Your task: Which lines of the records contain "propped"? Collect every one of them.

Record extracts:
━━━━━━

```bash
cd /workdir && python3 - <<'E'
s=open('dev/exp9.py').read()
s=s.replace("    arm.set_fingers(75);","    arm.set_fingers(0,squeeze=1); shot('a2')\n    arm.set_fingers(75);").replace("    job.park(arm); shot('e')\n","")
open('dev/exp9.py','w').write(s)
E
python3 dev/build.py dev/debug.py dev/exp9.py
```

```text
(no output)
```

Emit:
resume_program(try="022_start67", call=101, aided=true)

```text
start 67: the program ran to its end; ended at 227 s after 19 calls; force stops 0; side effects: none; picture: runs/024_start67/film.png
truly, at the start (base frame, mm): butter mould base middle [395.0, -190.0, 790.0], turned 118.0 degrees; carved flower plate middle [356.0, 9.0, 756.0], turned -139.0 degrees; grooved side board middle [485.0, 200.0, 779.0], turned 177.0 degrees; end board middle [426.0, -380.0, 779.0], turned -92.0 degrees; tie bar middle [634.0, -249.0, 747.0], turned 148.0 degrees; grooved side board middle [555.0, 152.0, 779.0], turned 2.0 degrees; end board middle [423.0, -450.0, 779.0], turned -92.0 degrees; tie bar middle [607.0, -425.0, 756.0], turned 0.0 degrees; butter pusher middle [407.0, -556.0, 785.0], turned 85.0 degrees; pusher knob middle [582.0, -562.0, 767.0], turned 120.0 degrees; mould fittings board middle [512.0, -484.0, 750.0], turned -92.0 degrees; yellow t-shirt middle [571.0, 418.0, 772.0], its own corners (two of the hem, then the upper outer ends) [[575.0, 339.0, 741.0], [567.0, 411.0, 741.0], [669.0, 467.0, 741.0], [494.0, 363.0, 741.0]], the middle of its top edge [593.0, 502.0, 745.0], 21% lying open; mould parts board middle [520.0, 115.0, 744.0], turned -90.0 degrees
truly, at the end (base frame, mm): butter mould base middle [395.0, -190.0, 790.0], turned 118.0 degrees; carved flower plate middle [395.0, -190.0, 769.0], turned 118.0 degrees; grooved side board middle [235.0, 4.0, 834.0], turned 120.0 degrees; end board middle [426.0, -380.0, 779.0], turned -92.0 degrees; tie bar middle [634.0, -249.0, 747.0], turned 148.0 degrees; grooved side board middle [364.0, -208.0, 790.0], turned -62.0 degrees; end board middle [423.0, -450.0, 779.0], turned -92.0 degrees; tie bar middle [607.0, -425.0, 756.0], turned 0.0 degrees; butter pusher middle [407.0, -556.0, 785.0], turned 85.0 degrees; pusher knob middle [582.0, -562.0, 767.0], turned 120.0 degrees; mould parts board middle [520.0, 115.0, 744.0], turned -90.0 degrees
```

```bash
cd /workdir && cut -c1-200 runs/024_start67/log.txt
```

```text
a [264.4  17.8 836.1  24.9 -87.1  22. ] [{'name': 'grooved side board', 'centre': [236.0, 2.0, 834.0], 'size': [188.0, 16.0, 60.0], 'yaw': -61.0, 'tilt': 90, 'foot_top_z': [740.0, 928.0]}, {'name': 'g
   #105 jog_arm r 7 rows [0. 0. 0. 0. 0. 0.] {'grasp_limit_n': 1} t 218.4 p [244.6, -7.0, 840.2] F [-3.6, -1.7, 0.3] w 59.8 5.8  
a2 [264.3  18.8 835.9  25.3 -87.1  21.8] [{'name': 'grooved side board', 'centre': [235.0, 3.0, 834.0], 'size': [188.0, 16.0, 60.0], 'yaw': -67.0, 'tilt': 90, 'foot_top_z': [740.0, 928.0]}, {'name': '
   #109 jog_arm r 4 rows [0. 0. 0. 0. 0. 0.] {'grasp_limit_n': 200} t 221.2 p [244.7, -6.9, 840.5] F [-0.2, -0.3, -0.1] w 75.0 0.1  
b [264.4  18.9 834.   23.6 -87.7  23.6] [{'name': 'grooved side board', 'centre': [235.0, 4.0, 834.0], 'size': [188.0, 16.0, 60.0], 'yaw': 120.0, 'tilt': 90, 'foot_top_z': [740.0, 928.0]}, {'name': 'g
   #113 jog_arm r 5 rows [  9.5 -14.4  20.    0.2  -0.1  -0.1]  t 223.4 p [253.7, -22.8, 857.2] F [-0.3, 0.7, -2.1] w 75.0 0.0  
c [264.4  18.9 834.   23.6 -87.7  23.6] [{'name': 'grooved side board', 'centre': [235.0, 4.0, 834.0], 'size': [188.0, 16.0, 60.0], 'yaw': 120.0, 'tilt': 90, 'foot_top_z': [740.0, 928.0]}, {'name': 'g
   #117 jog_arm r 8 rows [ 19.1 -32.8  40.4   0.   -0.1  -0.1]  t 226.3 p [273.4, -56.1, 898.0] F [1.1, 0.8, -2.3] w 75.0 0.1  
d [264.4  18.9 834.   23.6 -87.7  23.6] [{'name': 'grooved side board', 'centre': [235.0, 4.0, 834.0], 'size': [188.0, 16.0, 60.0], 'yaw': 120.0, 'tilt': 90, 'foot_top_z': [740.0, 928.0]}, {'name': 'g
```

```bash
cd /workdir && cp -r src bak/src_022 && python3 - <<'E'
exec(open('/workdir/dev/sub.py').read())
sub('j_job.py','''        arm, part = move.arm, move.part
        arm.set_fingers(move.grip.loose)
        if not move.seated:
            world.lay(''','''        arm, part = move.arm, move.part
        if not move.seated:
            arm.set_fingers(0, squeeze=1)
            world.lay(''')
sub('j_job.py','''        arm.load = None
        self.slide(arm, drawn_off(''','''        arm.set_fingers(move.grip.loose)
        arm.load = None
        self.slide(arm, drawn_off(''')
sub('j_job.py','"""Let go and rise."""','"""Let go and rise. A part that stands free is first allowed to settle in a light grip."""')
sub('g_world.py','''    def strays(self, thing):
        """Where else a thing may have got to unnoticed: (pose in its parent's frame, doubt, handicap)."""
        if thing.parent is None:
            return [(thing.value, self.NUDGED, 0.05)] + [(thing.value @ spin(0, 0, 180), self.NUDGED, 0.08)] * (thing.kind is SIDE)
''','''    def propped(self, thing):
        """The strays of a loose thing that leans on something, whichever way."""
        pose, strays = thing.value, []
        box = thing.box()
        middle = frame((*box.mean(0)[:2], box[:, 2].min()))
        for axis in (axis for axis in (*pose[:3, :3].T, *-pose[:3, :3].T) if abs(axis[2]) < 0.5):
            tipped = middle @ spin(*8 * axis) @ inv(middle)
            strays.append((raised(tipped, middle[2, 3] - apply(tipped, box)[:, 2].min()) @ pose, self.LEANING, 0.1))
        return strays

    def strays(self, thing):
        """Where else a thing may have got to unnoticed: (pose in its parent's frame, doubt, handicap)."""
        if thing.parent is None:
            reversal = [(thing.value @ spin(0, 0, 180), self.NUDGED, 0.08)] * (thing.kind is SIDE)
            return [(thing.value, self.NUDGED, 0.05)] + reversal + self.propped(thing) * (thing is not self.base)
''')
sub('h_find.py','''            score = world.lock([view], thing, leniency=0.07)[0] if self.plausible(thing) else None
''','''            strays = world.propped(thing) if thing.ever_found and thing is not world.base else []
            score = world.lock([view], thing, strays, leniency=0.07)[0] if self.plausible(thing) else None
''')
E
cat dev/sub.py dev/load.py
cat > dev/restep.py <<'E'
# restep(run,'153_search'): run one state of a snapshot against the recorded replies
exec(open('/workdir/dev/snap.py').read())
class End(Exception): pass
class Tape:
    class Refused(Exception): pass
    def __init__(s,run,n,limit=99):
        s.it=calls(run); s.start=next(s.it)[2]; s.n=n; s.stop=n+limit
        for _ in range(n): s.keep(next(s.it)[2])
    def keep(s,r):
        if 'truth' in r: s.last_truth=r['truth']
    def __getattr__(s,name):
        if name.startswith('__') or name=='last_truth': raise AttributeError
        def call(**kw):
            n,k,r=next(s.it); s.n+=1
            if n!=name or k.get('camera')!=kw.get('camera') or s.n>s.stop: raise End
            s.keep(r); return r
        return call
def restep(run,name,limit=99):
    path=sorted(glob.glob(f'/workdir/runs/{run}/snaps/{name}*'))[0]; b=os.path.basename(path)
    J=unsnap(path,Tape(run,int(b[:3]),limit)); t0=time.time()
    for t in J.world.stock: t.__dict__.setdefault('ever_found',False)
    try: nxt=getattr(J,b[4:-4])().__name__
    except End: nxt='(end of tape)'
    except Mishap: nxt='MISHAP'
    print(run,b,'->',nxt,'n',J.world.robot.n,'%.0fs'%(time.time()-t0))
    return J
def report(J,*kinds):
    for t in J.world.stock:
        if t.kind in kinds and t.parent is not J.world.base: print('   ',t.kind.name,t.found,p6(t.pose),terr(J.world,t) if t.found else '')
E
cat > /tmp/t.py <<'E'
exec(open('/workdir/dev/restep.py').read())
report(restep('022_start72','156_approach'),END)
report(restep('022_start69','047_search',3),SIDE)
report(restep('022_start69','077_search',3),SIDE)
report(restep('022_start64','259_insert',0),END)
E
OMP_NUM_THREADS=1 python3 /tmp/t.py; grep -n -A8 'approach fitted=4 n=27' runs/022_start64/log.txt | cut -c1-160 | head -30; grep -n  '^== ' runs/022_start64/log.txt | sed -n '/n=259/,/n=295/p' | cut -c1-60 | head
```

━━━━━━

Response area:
''','''    def propped(self, thing):
            return [(thing.value, self.NUDGED, 0.05)] + reversal + self.propped(thing) * (thing is not self.base)
''','''            strays = world.propped(thing) if thing.ever_found and thing is not world.base else []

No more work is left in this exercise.